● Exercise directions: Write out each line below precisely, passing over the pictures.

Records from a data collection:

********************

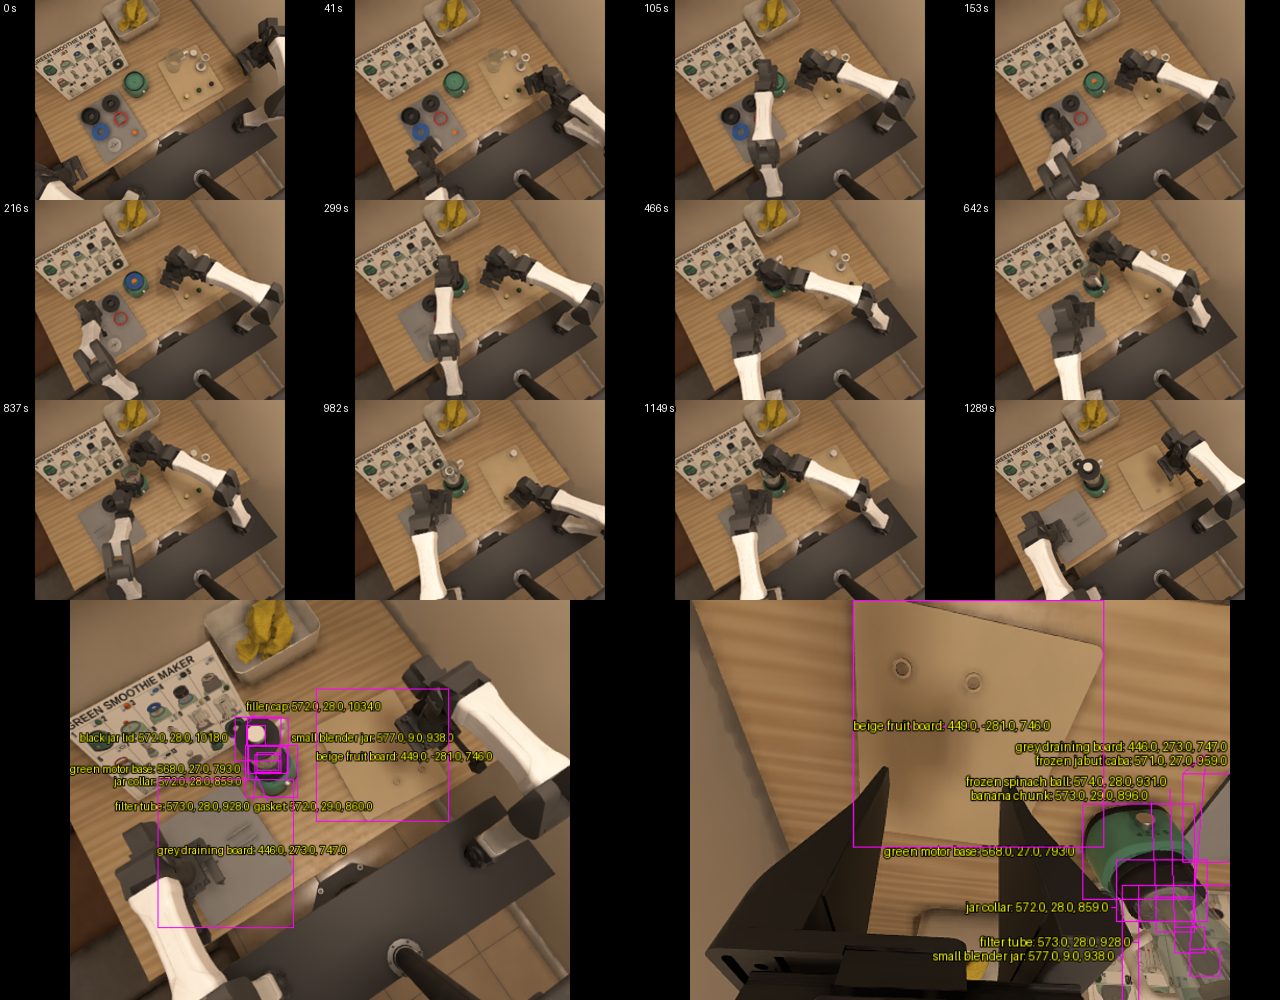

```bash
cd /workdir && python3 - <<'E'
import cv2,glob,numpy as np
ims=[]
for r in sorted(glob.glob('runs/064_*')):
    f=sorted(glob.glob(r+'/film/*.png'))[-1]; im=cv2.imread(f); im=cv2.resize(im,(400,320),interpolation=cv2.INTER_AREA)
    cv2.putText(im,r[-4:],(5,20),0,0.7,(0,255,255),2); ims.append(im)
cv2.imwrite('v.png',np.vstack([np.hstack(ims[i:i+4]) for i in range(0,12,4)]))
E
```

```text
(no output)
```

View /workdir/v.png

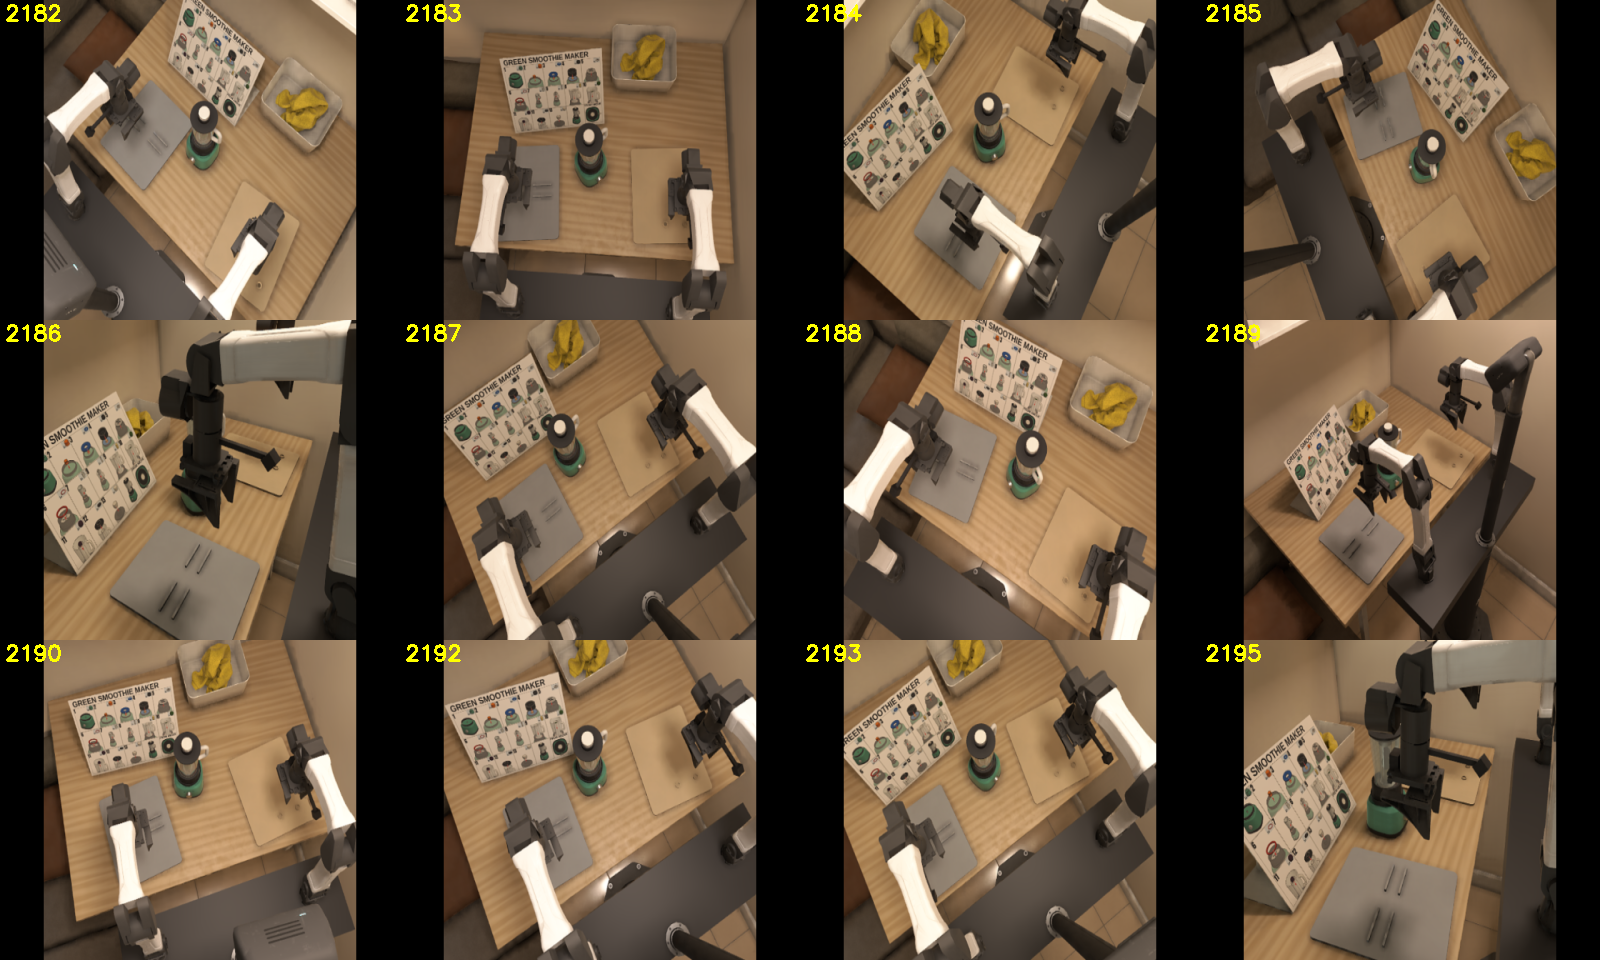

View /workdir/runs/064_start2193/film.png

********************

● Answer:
```bash
cd /workdir && python3 - <<'E'
import cv2,glob,numpy as np
ims=[]
for r in sorted(glob.glob('runs/064_*')):
    f=sorted(glob.glob(r+'/film/*.png'))[-1]; im=cv2.imread(f); im=cv2.resize(im,(400,320),interpolation=cv2.INTER_AREA)
    cv2.putText(im,r[-4:],(5,20),0,0.7,(0,255,255),2); ims.append(im)
cv2.imwrite('v.png',np.vstack([np.hstack(ims[i:i+4]) for i in range(0,12,4)]))
E
```

```text
(no output)
```

View /workdir/v.png


View /workdir/runs/064_start2193/film.png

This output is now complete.